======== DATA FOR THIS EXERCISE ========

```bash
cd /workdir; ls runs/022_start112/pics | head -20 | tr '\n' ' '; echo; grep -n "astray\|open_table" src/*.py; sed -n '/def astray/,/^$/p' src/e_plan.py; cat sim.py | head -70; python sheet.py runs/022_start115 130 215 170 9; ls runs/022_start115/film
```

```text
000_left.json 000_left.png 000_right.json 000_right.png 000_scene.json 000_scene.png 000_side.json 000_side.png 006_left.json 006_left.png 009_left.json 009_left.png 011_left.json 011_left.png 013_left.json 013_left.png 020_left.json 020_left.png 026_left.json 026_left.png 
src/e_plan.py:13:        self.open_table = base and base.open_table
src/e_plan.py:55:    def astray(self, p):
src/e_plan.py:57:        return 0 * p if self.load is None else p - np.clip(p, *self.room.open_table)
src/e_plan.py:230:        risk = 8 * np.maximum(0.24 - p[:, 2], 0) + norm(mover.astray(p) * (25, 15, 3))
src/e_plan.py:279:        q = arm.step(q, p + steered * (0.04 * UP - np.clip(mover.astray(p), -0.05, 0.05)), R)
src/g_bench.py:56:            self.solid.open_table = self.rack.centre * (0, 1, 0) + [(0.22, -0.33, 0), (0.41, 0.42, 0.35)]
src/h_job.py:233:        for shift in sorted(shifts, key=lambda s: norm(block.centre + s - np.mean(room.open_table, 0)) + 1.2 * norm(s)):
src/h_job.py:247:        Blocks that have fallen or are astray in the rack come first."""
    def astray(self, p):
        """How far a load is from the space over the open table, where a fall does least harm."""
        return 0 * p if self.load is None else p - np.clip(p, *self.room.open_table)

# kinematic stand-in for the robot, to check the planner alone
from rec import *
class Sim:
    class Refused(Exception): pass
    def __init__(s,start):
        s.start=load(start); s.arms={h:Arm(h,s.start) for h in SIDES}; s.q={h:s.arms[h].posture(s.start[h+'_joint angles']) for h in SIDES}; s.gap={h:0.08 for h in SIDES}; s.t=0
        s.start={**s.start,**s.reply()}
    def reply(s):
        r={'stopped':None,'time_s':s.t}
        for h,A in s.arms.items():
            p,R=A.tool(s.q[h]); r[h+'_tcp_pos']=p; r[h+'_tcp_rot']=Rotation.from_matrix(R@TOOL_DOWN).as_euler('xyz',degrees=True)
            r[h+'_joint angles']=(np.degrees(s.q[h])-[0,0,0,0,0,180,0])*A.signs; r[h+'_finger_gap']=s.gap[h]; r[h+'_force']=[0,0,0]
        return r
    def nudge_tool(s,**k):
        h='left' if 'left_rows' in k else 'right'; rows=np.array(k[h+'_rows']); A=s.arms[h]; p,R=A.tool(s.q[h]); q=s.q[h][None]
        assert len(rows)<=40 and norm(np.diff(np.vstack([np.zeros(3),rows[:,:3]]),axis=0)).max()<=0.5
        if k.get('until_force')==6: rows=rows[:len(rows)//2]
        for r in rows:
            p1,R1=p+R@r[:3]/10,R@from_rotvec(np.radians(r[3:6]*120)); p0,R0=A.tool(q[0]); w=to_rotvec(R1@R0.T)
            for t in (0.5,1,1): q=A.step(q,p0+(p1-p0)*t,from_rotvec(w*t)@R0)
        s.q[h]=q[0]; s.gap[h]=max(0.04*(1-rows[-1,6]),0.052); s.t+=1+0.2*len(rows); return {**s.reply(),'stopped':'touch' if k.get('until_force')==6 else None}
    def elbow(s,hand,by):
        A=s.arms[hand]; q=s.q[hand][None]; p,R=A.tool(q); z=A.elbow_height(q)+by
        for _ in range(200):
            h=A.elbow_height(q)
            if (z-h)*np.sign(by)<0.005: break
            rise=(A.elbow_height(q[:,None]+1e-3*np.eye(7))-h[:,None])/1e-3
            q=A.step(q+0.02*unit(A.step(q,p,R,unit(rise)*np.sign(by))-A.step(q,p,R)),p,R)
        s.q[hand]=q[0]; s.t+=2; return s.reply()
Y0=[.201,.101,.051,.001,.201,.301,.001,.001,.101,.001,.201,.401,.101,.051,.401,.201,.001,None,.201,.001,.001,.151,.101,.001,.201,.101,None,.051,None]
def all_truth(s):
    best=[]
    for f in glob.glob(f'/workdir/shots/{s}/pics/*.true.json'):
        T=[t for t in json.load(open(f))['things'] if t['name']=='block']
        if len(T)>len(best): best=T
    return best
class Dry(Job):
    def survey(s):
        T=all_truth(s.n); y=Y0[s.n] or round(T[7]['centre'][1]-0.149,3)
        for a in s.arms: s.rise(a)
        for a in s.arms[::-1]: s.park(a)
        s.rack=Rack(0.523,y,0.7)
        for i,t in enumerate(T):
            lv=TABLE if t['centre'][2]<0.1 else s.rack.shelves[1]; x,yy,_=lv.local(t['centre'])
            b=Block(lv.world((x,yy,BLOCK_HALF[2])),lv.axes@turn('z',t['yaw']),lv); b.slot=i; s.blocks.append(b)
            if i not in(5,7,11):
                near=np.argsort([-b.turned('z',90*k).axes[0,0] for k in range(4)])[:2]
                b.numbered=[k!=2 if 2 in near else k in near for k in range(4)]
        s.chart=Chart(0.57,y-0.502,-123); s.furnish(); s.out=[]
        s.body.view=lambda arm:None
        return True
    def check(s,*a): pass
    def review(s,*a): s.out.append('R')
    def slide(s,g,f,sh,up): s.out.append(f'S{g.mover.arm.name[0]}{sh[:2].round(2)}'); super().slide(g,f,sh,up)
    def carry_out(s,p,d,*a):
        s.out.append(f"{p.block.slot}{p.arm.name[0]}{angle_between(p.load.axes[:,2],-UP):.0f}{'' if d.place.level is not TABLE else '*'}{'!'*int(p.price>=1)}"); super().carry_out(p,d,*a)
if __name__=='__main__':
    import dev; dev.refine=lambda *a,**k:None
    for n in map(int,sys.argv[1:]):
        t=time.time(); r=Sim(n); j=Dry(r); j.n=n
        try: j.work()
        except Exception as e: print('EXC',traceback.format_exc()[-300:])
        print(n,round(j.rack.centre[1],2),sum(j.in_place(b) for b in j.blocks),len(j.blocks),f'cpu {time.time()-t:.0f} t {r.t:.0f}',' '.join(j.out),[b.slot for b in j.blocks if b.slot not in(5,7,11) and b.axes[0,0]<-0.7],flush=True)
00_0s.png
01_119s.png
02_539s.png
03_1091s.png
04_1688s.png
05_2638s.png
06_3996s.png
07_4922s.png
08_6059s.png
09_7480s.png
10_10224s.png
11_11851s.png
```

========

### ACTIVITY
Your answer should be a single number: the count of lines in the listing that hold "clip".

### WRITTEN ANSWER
3